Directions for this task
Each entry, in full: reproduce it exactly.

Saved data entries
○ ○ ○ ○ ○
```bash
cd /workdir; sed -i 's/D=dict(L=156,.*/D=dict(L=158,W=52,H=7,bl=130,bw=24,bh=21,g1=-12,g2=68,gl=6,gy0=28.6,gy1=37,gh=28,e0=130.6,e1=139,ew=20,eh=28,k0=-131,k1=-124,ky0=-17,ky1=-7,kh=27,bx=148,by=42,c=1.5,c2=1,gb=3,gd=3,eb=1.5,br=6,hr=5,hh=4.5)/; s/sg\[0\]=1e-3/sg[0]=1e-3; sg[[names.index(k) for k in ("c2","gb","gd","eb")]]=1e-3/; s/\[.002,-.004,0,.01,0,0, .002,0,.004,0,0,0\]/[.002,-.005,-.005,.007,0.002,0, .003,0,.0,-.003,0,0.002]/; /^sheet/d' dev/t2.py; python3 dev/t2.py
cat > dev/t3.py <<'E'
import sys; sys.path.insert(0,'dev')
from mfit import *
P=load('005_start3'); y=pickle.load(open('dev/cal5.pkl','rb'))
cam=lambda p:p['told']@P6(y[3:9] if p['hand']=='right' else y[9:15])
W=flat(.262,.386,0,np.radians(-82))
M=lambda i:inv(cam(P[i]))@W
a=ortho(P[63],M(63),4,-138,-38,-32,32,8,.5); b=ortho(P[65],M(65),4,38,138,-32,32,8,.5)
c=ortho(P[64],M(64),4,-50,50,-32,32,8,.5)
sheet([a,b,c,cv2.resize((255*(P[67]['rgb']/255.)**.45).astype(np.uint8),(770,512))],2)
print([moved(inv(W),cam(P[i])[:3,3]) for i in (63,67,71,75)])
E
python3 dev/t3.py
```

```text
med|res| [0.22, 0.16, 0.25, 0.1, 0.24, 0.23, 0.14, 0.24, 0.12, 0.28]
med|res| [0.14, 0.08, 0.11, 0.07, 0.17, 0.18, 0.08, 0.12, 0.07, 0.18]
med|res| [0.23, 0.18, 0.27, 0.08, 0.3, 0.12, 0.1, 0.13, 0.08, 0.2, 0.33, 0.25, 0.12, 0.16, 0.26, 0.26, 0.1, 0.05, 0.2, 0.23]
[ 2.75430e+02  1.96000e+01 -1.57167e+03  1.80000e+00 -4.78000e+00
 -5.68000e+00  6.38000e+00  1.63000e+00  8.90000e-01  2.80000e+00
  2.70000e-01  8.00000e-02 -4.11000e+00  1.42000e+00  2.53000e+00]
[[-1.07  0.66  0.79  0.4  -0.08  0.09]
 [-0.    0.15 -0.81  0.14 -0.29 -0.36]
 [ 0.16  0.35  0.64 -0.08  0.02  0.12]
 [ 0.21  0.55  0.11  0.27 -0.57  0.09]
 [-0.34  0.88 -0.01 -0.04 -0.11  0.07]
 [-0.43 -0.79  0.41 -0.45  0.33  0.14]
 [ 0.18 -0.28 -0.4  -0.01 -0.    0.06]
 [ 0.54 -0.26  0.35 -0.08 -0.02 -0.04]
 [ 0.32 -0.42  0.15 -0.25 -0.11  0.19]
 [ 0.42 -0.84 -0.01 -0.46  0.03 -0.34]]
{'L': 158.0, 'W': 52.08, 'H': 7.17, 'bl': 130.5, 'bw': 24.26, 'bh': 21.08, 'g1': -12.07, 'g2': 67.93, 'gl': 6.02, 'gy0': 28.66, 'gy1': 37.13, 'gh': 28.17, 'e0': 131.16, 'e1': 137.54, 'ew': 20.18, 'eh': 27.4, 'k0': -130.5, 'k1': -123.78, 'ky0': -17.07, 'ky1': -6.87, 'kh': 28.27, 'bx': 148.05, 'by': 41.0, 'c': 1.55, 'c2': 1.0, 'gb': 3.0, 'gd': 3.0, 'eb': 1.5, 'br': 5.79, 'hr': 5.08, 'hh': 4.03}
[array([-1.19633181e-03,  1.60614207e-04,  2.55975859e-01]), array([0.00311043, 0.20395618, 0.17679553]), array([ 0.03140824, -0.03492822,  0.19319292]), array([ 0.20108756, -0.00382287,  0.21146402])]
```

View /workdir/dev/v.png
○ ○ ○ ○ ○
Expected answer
```bash
cd /workdir; sed -i 's/D=dict(L=156,.*/D=dict(L=158,W=52,H=7,bl=130,bw=24,bh=21,g1=-12,g2=68,gl=6,gy0=28.6,gy1=37,gh=28,e0=130.6,e1=139,ew=20,eh=28,k0=-131,k1=-124,ky0=-17,ky1=-7,kh=27,bx=148,by=42,c=1.5,c2=1,gb=3,gd=3,eb=1.5,br=6,hr=5,hh=4.5)/; s/sg\[0\]=1e-3/sg[0]=1e-3; sg[[names.index(k) for k in ("c2","gb","gd","eb")]]=1e-3/; s/\[.002,-.004,0,.01,0,0, .002,0,.004,0,0,0\]/[.002,-.005,-.005,.007,0.002,0, .003,0,.0,-.003,0,0.002]/; /^sheet/d' dev/t2.py; python3 dev/t2.py
cat > dev/t3.py <<'E'
import sys; sys.path.insert(0,'dev')
from mfit import *
P=load('005_start3'); y=pickle.load(open('dev/cal5.pkl','rb'))
cam=lambda p:p['told']@P6(y[3:9] if p['hand']=='right' else y[9:15])
W=flat(.262,.386,0,np.radians(-82))
M=lambda i:inv(cam(P[i]))@W
a=ortho(P[63],M(63),4,-138,-38,-32,32,8,.5); b=ortho(P[65],M(65),4,38,138,-32,32,8,.5)
c=ortho(P[64],M(64),4,-50,50,-32,32,8,.5)
sheet([a,b,c,cv2.resize((255*(P[67]['rgb']/255.)**.45).astype(np.uint8),(770,512))],2)
print([moved(inv(W),cam(P[i])[:3,3]) for i in (63,67,71,75)])
E
python3 dev/t3.py
```

```text
med|res| [0.22, 0.16, 0.25, 0.1, 0.24, 0.23, 0.14, 0.24, 0.12, 0.28]
med|res| [0.14, 0.08, 0.11, 0.07, 0.17, 0.18, 0.08, 0.12, 0.07, 0.18]
med|res| [0.23, 0.18, 0.27, 0.08, 0.3, 0.12, 0.1, 0.13, 0.08, 0.2, 0.33, 0.25, 0.12, 0.16, 0.26, 0.26, 0.1, 0.05, 0.2, 0.23]
[ 2.75430e+02  1.96000e+01 -1.57167e+03  1.80000e+00 -4.78000e+00
 -5.68000e+00  6.38000e+00  1.63000e+00  8.90000e-01  2.80000e+00
  2.70000e-01  8.00000e-02 -4.11000e+00  1.42000e+00  2.53000e+00]
[[-1.07  0.66  0.79  0.4  -0.08  0.09]
 [-0.    0.15 -0.81  0.14 -0.29 -0.36]
 [ 0.16  0.35  0.64 -0.08  0.02  0.12]
 [ 0.21  0.55  0.11  0.27 -0.57  0.09]
 [-0.34  0.88 -0.01 -0.04 -0.11  0.07]
 [-0.43 -0.79  0.41 -0.45  0.33  0.14]
 [ 0.18 -0.28 -0.4  -0.01 -0.    0.06]
 [ 0.54 -0.26  0.35 -0.08 -0.02 -0.04]
 [ 0.32 -0.42  0.15 -0.25 -0.11  0.19]
 [ 0.42 -0.84 -0.01 -0.46  0.03 -0.34]]
{'L': 158.0, 'W': 52.08, 'H': 7.17, 'bl': 130.5, 'bw': 24.26, 'bh': 21.08, 'g1': -12.07, 'g2': 67.93, 'gl': 6.02, 'gy0': 28.66, 'gy1': 37.13, 'gh': 28.17, 'e0': 131.16, 'e1': 137.54, 'ew': 20.18, 'eh': 27.4, 'k0': -130.5, 'k1': -123.78, 'ky0': -17.07, 'ky1': -6.87, 'kh': 28.27, 'bx': 148.05, 'by': 41.0, 'c': 1.55, 'c2': 1.0, 'gb': 3.0, 'gd': 3.0, 'eb': 1.5, 'br': 5.79, 'hr': 5.08, 'hh': 4.03}
[array([-1.19633181e-03,  1.60614207e-04,  2.55975859e-01]), array([0.00311043, 0.20395618, 0.17679553]), array([ 0.03140824, -0.03492822,  0.19319292]), array([ 0.20108756, -0.00382287,  0.21146402])]
```

View /workdir/dev/v.png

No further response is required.